Free Toquilla Straw Weaving Workshops Start April 20 — Here's How to Sign Up

The Workshops
Cuenca's Museo Municipal de la Paja Toquilla y el Sombrero — the municipal toquilla straw and hat museum — is opening up free hands-on workshops on the craft that Cuenca and the southern highlands are world-famous for. Four rounds of classes run from late April through mid-June, split between the museum itself and a second venue out in the parish of Ricaurte (source).
If you've ever looked at a fine Cuencano straw hat and wondered what actually goes into weaving one — this is the cheapest way to find out.
The Schedule
Four separate workshop rounds, each running about seven weeks:
Taller Básico – Opción 1
- Dates: "Del 20 de abril al 10 de junio de 2026"
- Times: "Lunes y miércoles, de 14:30 a 16:30"
- Venue: Museo Municipal de la Paja Toquilla y el Sombrero ("Rafael María Arizaga y Luis Cordero")
Taller Básico – Opción 2
- Dates: "Del 21 de abril al 16 de junio de 2026"
- Times: "Martes y viernes, de 14:30 a 16:30"
- Venue: Museo Municipal de la Paja Toquilla y el Sombrero
Taller Avanzado
- Dates: "Del 23 de abril al 13 de junio de 2026"
- Times: "Jueves de 14:30 a 16:30 y sábados de 10:00 a 12:00"
- Venue: Museo Municipal de la Paja Toquilla y el Sombrero
Taller Básico (Ricaurte)
- Dates: "Del 24 de abril al 19 de junio de 2026"
- Times: "Viernes de 14:30 a 16:30 y sábados de 10:00 a 12:00"
- Venue: "Casa Amiga del GAD Parroquial de Ricaurte"
How to Sign Up
The municipal notice confirms that "cupos serán limitados" — spots will be limited. To enroll, email:
That's the official contact on the announcement. No phone queues, no walk-ins — email is the channel.
A Quick Primer on Paja Toquilla
If you're new to Cuenca and you've been wondering why half the city seems to revolve around straw hats:
- The craft uses paja toquilla, a fiber from a palm native to Ecuador's coastal lowlands.
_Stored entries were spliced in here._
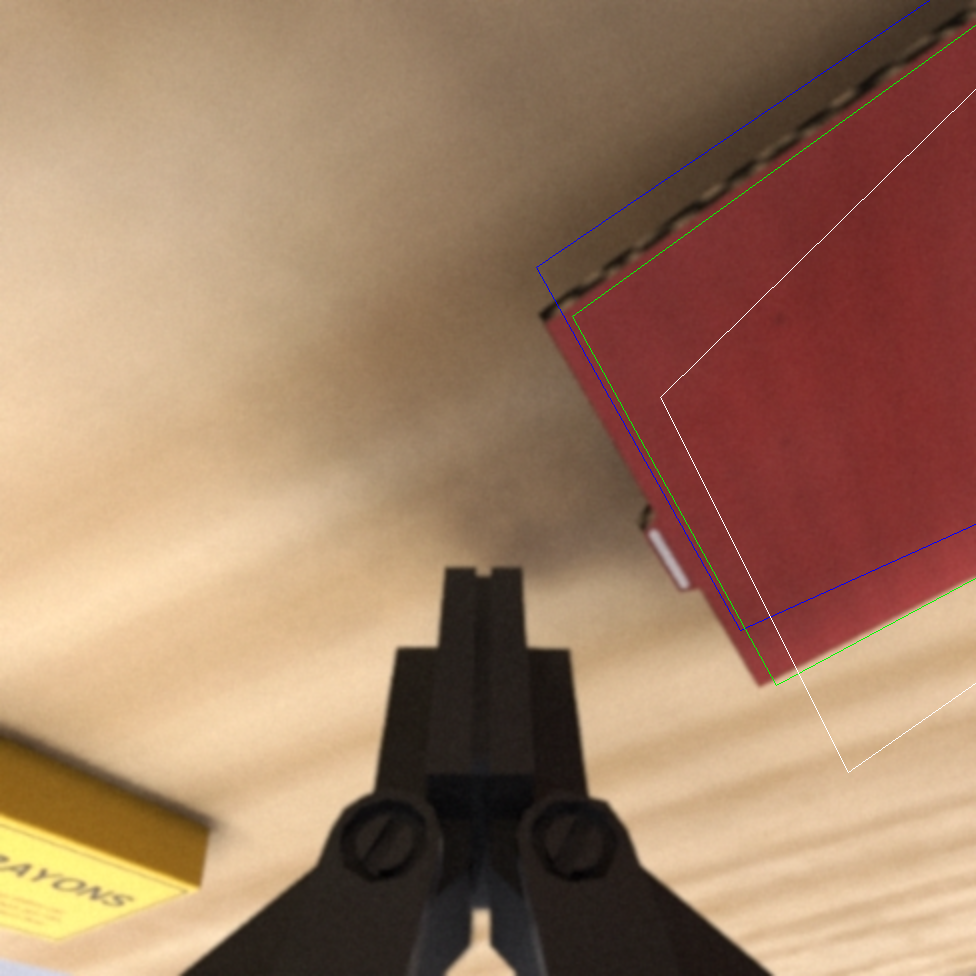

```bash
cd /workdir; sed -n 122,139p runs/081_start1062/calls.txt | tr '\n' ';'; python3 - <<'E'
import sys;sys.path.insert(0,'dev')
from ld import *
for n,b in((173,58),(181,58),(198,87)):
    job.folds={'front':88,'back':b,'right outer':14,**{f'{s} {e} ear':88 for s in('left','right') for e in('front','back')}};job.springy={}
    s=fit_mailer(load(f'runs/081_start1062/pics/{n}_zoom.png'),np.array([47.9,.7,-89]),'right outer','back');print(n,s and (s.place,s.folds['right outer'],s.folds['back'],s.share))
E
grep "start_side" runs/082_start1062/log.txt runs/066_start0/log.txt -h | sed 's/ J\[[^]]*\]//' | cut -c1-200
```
- The hats — what the rest of the world still stubbornly calls "Panama hats" — are actually woven in Ecuador, not Panama. Cuenca is one of the main production and finishing hubs.
- UNESCO inscribed toquilla straw weaving on the Representative List of the Intangible Cultural Heritage of Humanity in 2012.
- Top-grade hats can take months to weave and sell for thousands of dollars.
The Museo Municipal de la Paja Toquilla is worth visiting on its own. These workshops give you a reason to go back four days a week for two months.
What This Means for You
- Hands-on contact with a UNESCO-listed craft, run by the city. It doesn't get more Cuencano than this.
- Two venues, two schedules. If you live closer to Ricaurte than to El Centro, there's a Friday/Saturday option out there instead of the downtown weekday slots.
- Spots will go fast. With the announcement just published and capacity explicitly limited, expect the basic options to fill before the end of the week. Email early, not later.
- Bring patience. Weaving toquilla is slow, quiet work. If you've been looking for an excuse to do something with your hands that isn't a screen, this is it.